The set generated good buzz for them, at least among the people I know, but for me it epitomized a senseless optimism grounded in what we might call the music of being yourself. It’s about sounding awkward, dressing down for your shows, and then building songs out of small tribulations and the irrepressible, myopic hope that today will be even better than yesterday. It’s the furthest a performer can run from performance art without actually hopping off the stage. It’s the sung version of being over at their house for a cup of tea, bantering about the day’s gossip.

But you are not at their house, of course: that is a fairly expensive illusion you pay for, and the casualness of the performance belies the fact that the wall between audience and performer stays as high as ever. Arguably, in fact, the wall is even higher because they’re so offhanded, like it’s some kind of weird luck that they’re up there performing everyday life, and now that they are, casual everydayness has been stolen from you, and you have to pour your adulation on them in order to vicariously get it back.

Worst of all, in the midst of all this brightness, something is terribly wrong. It’s like the moment right at the beginning of Mulholland Drive, where the kindly old people stare and wave for just a second too long at eager young Naomi Watts. Call it what you will: guilt over the war, anxiety over the economy, the whole repressed mass of social ills and personal disasters that just can’t be sung away so easily. The same evenings spent hanging out and worrying about running into an ex-lover. The same suburbs you grew up in, or the Manhattan apartment that is so small you have to walk sideways past the mattress. The job that means doing tons of unpaid overtime. It’s the little things and the big, universal crises, both: the two feed into each other. Let a city — hell, a whole country — segregated by income build up enough places you shouldn’t go, or wouldn’t go, or can’t afford, and what’s left will turn into dreary sameness.

Out of all this comes the music of that imaginary gland Bangs invented, the burning ball of muscles, nerves and stress. You can hear that sound a little bit on the album by A Place to Bury Strangers. On each song the band creates harsh, sinewy distortion, propped up with great old industrial bass and Cure guitars, and sounding distantly like the Jesus and Mary Chain. This everyone knows, but not enough is said about how incomplete the JAMC project really was. On their earliest albums, they gift-wrapped most of their songs in noise, having already built complete (if wickedly cynical) pop tunes. The two things don’t quite integrate, except on the occasional miracle, such as “Just Like Honey”. Later on they wrote other songs that did meld sounds and tunes together perfectly, but the purity of the noise was gone: “Head On” isn’t going to make your ears bleed.

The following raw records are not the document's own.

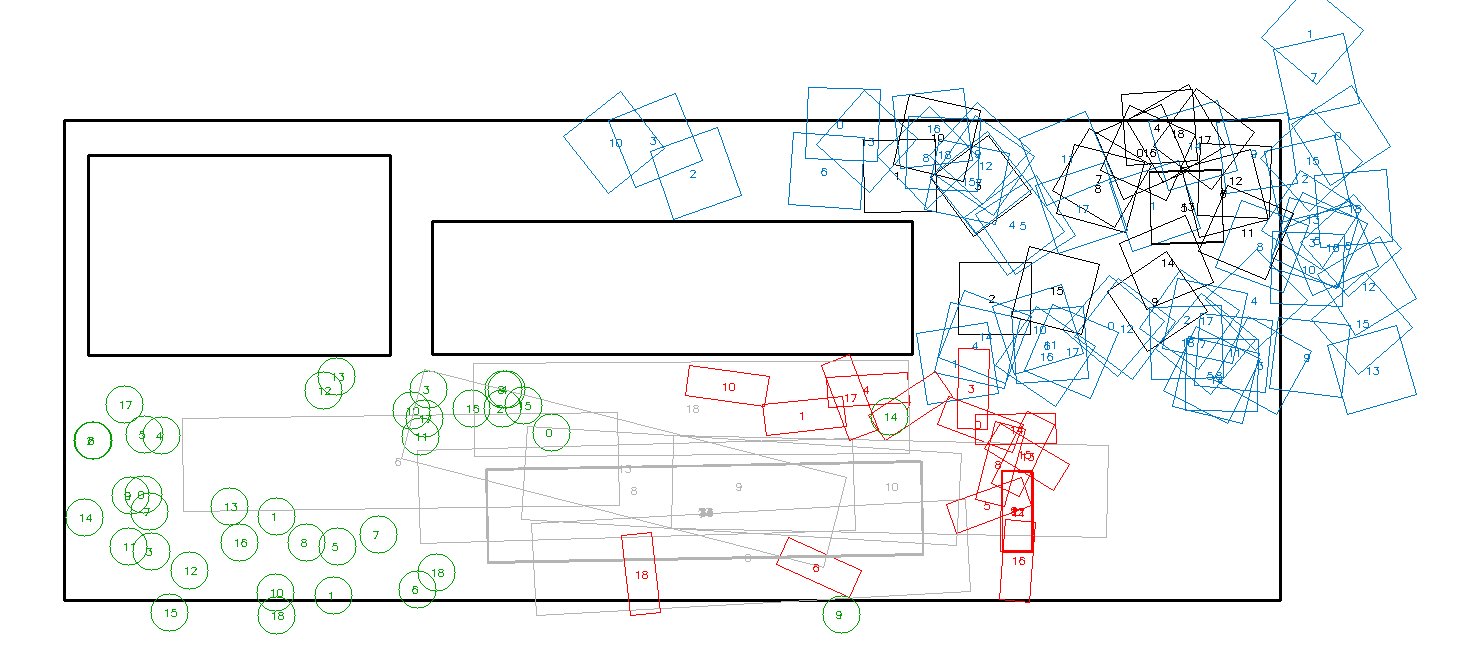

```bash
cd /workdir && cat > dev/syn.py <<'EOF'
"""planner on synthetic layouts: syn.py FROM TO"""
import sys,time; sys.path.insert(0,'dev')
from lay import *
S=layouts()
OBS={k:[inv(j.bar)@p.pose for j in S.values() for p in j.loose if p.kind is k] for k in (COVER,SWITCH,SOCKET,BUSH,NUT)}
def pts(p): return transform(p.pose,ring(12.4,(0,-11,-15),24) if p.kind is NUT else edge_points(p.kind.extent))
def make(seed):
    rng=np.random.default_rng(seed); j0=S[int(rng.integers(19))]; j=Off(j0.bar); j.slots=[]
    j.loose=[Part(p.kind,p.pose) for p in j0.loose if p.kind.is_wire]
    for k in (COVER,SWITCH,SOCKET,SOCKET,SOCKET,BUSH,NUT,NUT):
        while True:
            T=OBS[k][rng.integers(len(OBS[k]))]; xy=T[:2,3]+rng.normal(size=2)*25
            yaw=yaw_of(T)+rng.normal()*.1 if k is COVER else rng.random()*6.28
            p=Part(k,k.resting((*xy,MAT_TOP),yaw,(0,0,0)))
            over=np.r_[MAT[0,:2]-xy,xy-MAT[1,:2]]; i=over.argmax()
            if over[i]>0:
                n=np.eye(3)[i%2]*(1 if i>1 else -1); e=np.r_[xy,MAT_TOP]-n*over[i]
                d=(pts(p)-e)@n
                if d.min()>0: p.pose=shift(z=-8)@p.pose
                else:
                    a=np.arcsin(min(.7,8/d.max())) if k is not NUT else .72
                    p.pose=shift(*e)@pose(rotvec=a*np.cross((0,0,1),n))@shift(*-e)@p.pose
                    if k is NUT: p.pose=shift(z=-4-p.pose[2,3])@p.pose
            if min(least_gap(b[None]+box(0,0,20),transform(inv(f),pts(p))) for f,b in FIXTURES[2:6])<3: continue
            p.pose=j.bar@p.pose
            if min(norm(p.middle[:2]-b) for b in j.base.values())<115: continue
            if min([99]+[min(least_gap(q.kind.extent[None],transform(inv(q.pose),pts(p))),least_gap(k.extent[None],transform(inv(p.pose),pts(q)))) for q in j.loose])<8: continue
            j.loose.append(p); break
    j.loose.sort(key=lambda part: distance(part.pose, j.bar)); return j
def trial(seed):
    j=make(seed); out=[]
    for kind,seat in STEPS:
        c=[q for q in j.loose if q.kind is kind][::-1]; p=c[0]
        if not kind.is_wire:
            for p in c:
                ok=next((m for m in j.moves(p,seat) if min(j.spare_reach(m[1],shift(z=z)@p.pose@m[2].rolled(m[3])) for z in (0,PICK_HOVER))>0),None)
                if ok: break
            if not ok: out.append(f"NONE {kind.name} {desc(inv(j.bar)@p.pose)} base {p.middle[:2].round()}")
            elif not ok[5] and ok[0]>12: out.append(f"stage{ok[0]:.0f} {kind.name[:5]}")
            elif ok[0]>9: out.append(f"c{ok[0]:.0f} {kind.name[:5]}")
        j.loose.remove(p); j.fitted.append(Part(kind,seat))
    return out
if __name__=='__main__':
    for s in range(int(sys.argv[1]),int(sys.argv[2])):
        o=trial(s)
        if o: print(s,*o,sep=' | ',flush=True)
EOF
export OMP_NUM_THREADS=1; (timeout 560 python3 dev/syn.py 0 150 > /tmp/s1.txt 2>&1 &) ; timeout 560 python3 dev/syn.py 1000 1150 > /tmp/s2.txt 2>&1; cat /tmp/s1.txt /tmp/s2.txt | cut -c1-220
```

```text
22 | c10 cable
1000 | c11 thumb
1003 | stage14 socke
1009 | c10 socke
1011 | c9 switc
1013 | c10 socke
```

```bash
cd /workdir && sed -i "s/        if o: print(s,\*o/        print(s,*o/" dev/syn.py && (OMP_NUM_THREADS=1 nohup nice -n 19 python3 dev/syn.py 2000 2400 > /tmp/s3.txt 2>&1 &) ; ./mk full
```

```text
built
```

Instead it’s a very poppy, measured take on hard rock.

The album that actually was terribly, completely, endlessly noisy was Lou Reed’s Metal Machine Music, from all the way back in the mid-seventies. It was as grand a statement as Reed was capable of making. Using a bunch of synthesizers set to warble, stutter, choke and sputter out, he layered one computerized feedback squall on top of another until he had just over an hour of “music,” all of which sounds like the triumphant ending to a blistering, uncompromising rock song, or like the sharp peal of sound when a hand-adjusted radio goes from station to station. Reed left, like some coded message to all future musicians, this furious electrical storm wherein culture empties itself into one great ocean of noise. His own elliptical way of putting this was to imagine that the head of RCA’s “Read Seal” classical label had become obsessed with Metal Machine Music and had praised him for quoting Vivaldi and Bach and Beethoven’s 3rd and 6th symphonies. None of that is actually true, but as far as lies go, the Beethoven is particularly significant because those are the “Eroica” and “Pastoral” symphonies, and that’s what Reed wanted to create. He wanted to be the heroic author of a sound wherein the most primal modern desire, that of a pastoral return to brotherhood and sisterhood, was finally articulated and satisfied.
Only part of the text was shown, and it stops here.